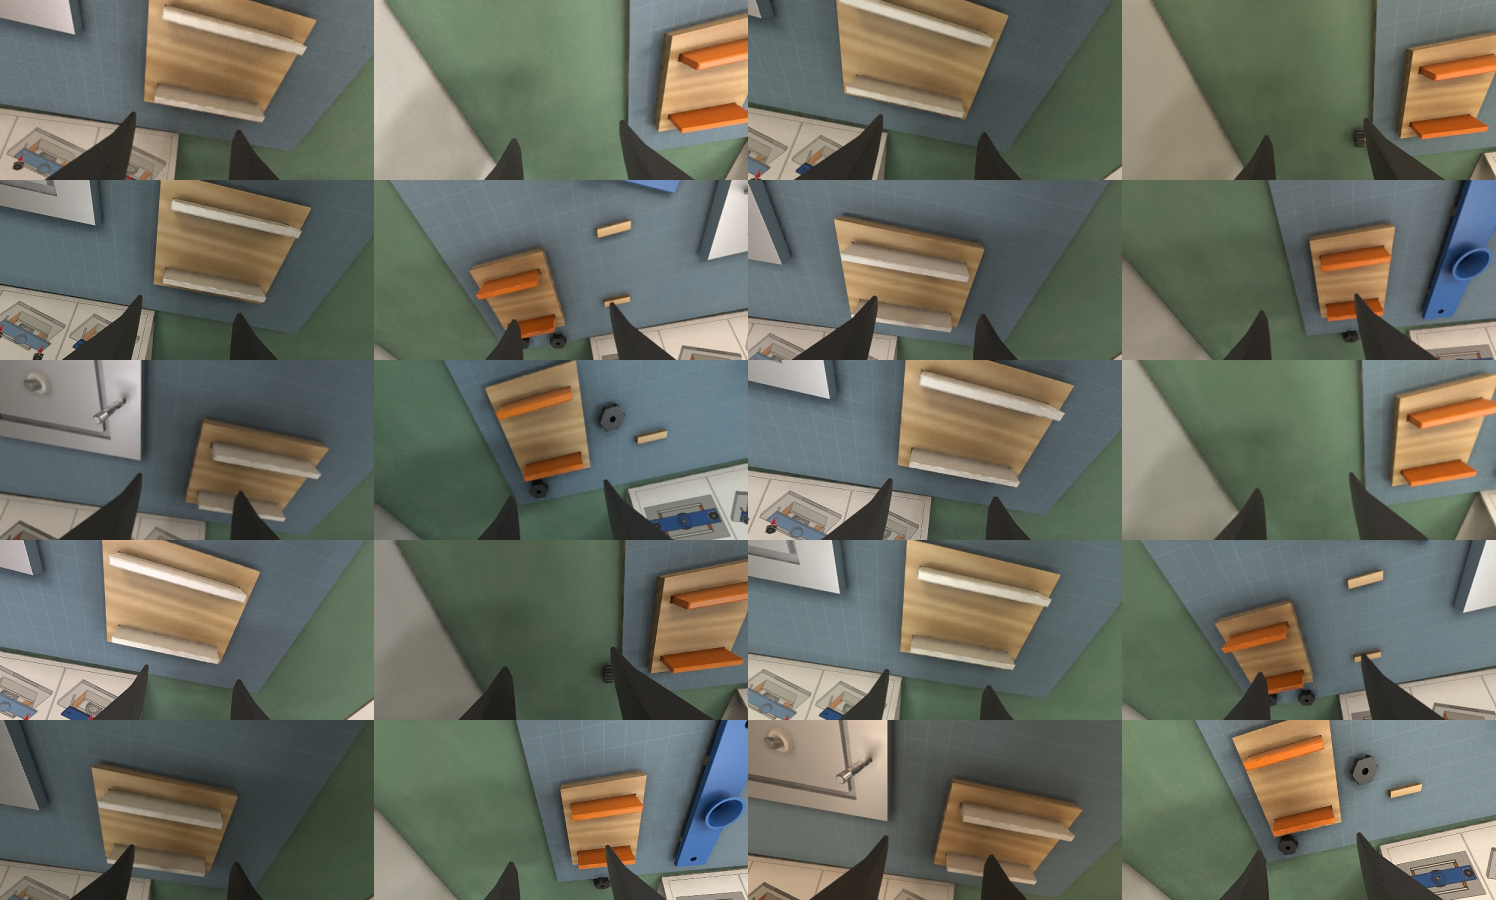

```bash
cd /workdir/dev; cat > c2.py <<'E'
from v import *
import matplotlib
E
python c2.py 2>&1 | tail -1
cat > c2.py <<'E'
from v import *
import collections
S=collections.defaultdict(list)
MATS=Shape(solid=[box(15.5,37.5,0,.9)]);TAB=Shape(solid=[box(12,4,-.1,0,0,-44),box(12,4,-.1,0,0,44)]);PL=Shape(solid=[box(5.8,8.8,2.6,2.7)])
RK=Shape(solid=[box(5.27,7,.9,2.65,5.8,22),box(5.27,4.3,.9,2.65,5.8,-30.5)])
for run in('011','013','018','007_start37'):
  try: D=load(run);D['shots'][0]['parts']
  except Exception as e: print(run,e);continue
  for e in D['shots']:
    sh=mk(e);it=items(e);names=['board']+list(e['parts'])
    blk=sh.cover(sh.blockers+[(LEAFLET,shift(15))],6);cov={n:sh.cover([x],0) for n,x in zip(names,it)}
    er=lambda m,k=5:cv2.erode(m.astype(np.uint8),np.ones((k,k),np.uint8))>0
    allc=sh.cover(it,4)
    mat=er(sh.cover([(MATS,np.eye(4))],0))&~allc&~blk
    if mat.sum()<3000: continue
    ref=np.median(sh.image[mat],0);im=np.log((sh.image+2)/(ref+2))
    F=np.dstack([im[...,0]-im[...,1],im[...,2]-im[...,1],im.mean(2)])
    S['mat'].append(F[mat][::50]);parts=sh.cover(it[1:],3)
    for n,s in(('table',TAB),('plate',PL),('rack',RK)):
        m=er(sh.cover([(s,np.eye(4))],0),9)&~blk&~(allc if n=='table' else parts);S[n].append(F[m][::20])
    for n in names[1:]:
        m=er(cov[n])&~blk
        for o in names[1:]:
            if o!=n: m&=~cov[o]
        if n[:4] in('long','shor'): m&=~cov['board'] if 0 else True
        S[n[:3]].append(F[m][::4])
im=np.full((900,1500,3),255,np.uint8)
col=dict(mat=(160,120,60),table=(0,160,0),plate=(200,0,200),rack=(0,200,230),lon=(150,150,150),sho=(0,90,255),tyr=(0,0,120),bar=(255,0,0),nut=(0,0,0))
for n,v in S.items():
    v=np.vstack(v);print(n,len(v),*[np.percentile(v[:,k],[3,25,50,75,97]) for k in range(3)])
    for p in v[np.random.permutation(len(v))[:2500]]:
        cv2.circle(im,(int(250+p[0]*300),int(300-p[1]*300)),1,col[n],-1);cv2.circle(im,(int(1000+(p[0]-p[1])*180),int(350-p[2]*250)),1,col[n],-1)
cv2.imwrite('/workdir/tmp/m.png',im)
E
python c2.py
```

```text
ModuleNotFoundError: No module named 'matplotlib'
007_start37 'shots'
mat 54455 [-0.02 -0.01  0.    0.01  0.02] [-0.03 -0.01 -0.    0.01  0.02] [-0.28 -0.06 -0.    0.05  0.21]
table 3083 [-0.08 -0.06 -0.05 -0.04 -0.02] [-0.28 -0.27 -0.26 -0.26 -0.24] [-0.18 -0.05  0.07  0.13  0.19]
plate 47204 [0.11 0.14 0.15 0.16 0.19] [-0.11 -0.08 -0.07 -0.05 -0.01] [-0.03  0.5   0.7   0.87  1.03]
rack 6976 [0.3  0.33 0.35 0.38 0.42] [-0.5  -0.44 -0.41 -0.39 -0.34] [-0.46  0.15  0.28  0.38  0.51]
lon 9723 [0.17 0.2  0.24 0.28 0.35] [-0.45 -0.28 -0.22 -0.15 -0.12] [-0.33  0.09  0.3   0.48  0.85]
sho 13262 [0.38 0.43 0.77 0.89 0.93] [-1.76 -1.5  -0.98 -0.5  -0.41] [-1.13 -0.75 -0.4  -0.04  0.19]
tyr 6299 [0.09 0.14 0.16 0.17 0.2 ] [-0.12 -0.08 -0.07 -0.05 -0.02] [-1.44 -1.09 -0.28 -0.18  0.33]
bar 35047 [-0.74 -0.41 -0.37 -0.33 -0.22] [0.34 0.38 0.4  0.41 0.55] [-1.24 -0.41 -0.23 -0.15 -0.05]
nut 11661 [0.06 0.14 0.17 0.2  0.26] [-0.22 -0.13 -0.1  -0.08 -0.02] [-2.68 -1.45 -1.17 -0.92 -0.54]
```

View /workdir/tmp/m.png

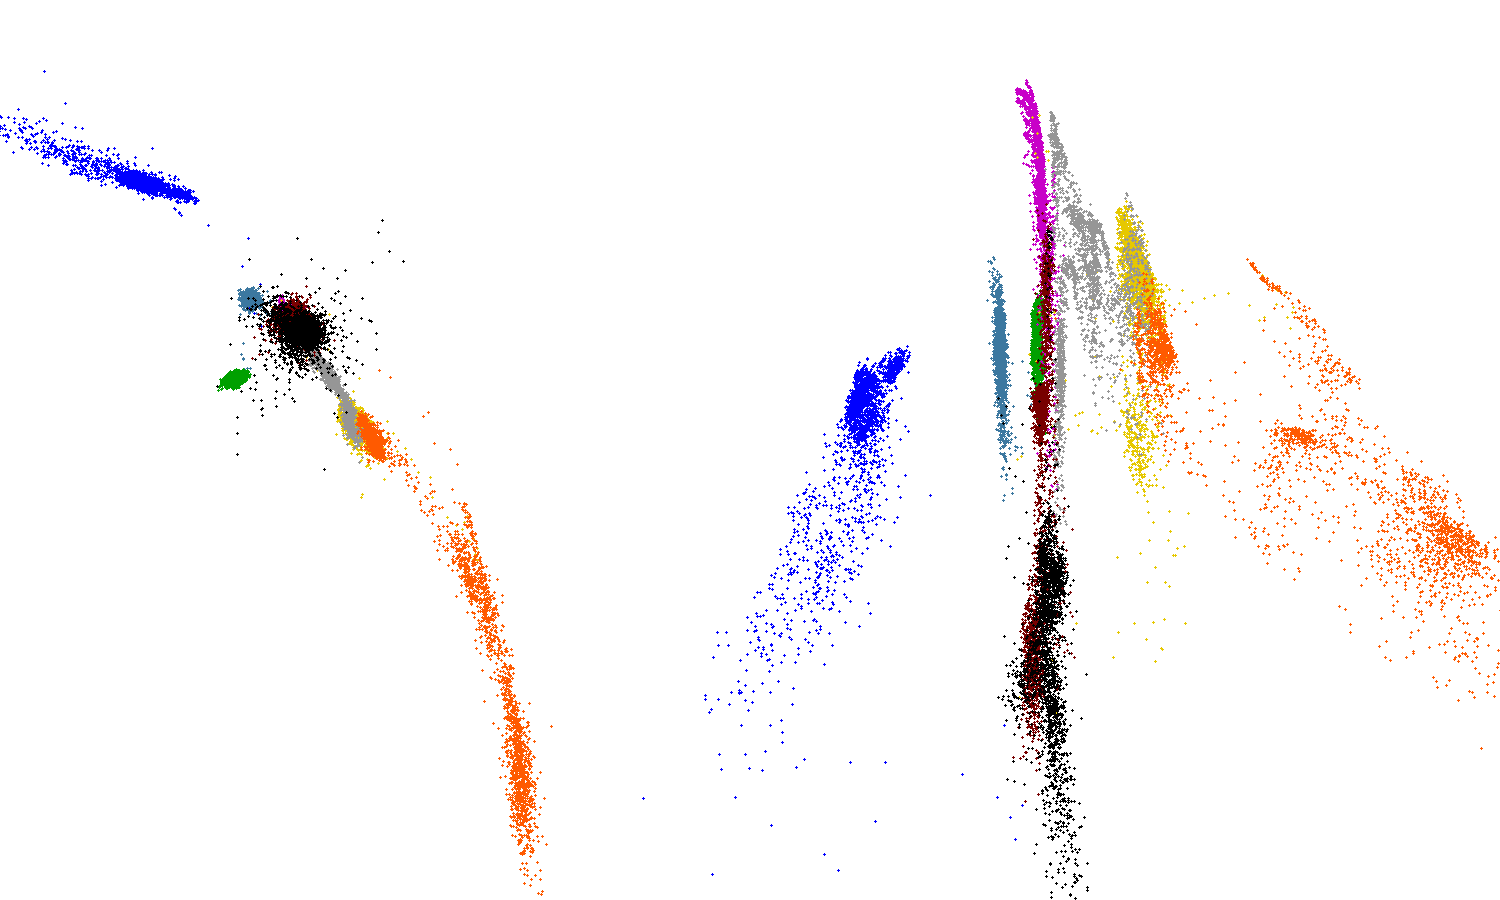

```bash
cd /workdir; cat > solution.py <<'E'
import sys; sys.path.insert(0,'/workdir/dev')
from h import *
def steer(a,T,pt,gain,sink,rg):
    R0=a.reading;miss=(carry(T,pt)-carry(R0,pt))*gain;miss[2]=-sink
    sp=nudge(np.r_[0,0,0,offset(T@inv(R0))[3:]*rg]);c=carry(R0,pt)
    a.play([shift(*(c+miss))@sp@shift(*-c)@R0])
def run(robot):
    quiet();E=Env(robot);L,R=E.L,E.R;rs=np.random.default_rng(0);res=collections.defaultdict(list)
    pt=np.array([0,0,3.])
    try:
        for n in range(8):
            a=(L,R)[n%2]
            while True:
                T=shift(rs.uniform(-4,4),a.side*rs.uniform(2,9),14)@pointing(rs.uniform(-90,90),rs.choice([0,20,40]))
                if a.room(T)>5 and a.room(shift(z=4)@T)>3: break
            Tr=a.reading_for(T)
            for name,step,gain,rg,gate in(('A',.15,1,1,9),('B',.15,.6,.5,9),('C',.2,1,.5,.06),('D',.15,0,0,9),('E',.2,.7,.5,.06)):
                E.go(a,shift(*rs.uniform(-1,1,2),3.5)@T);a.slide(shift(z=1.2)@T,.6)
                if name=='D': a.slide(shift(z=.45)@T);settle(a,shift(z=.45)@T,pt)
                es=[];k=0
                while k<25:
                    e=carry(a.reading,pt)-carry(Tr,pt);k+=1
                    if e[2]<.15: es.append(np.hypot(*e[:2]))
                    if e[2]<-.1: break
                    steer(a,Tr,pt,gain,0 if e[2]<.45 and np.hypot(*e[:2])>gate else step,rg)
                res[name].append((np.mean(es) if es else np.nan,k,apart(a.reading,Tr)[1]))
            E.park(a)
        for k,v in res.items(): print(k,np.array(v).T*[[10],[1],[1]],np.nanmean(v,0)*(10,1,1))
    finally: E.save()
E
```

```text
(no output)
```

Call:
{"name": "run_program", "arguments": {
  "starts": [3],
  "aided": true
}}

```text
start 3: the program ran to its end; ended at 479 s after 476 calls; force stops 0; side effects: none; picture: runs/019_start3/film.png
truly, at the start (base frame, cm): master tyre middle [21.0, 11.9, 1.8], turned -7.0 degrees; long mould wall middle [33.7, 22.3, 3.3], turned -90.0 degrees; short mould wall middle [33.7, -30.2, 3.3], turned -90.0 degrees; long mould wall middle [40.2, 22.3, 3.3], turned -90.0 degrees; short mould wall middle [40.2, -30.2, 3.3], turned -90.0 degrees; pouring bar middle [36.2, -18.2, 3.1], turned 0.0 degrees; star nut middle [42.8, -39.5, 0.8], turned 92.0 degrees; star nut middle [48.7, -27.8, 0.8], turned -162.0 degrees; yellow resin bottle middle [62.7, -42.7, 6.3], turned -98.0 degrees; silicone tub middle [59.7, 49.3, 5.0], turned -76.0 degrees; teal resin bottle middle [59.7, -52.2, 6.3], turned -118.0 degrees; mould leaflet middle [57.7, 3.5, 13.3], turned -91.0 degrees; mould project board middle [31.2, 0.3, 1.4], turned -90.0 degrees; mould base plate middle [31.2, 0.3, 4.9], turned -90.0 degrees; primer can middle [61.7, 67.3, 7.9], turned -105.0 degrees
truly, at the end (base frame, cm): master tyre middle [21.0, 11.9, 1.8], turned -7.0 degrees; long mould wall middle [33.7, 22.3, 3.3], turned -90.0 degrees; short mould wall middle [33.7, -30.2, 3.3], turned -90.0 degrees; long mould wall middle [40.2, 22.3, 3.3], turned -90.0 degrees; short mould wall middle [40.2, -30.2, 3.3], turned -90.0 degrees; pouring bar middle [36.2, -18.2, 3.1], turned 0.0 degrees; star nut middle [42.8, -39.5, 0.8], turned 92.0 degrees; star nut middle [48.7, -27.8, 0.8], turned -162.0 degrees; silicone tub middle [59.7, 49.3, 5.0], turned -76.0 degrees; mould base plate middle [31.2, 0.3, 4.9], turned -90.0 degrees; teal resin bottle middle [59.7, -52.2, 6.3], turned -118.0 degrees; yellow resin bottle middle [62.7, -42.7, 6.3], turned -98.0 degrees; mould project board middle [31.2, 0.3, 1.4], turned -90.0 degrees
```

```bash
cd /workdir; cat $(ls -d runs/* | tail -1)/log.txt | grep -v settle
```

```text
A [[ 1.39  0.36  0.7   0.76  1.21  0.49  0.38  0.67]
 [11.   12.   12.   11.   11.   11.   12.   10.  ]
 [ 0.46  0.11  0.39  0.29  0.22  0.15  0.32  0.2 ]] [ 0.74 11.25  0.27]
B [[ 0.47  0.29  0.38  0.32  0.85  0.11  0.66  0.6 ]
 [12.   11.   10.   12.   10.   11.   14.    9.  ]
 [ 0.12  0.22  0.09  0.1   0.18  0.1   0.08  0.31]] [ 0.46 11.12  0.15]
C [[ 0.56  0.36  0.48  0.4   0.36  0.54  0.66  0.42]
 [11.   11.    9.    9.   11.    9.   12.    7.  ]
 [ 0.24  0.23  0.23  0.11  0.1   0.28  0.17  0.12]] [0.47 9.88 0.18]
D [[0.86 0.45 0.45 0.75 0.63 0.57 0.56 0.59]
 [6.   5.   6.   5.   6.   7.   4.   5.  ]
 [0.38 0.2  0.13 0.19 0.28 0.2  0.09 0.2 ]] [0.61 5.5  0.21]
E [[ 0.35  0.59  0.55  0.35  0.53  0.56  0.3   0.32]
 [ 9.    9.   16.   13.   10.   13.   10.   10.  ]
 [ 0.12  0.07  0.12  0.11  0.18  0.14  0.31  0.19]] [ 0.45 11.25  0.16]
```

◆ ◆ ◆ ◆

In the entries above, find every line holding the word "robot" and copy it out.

def run(robot):
    quiet();E=Env(robot);L,R=E.L,E.R;rs=np.random.default_rng(0);res=collections.defaultdict(list)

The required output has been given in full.